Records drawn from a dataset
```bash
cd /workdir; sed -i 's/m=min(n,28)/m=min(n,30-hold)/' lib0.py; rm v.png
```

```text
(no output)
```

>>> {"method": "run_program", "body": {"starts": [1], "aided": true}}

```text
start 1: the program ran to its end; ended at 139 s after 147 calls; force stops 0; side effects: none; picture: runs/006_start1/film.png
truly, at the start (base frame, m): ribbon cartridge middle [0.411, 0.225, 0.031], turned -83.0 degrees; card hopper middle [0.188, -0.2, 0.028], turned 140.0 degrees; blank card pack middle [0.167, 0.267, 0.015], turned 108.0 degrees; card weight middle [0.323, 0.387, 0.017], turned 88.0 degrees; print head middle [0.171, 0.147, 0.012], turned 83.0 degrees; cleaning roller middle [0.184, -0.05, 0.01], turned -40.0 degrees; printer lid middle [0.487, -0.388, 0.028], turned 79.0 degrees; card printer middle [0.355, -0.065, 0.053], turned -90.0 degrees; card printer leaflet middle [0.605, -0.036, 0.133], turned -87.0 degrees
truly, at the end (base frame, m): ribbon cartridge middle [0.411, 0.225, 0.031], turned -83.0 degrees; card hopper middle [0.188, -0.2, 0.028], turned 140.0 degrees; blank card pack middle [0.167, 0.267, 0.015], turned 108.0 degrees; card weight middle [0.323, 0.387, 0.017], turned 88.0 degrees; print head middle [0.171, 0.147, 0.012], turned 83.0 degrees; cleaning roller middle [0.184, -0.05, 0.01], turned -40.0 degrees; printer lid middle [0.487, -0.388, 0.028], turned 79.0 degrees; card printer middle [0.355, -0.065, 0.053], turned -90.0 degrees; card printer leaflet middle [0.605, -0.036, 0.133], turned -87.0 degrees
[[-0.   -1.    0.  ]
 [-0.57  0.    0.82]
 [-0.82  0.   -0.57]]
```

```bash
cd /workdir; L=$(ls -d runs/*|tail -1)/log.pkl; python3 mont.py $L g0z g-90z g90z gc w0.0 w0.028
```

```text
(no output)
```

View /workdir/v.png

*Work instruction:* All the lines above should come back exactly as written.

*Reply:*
```bash
cd /workdir; sed -i 's/m=min(n,28)/m=min(n,30-hold)/' lib0.py; rm v.png
```

```text
(no output)
```

>>> {"method": "run_program", "body": {"starts": [1], "aided": true}}

```text
start 1: the program ran to its end; ended at 139 s after 147 calls; force stops 0; side effects: none; picture: runs/006_start1/film.png
truly, at the start (base frame, m): ribbon cartridge middle [0.411, 0.225, 0.031], turned -83.0 degrees; card hopper middle [0.188, -0.2, 0.028], turned 140.0 degrees; blank card pack middle [0.167, 0.267, 0.015], turned 108.0 degrees; card weight middle [0.323, 0.387, 0.017], turned 88.0 degrees; print head middle [0.171, 0.147, 0.012], turned 83.0 degrees; cleaning roller middle [0.184, -0.05, 0.01], turned -40.0 degrees; printer lid middle [0.487, -0.388, 0.028], turned 79.0 degrees; card printer middle [0.355, -0.065, 0.053], turned -90.0 degrees; card printer leaflet middle [0.605, -0.036, 0.133], turned -87.0 degrees
truly, at the end (base frame, m): ribbon cartridge middle [0.411, 0.225, 0.031], turned -83.0 degrees; card hopper middle [0.188, -0.2, 0.028], turned 140.0 degrees; blank card pack middle [0.167, 0.267, 0.015], turned 108.0 degrees; card weight middle [0.323, 0.387, 0.017], turned 88.0 degrees; print head middle [0.171, 0.147, 0.012], turned 83.0 degrees; cleaning roller middle [0.184, -0.05, 0.01], turned -40.0 degrees; printer lid middle [0.487, -0.388, 0.028], turned 79.0 degrees; card printer middle [0.355, -0.065, 0.053], turned -90.0 degrees; card printer leaflet middle [0.605, -0.036, 0.133], turned -87.0 degrees
[[-0.   -1.    0.  ]
 [-0.57  0.    0.82]
 [-0.82  0.   -0.57]]
```

```bash
cd /workdir; L=$(ls -d runs/*|tail -1)/log.pkl; python3 mont.py $L g0z g-90z g90z gc w0.0 w0.028
```

```text
(no output)
```

View /workdir/v.png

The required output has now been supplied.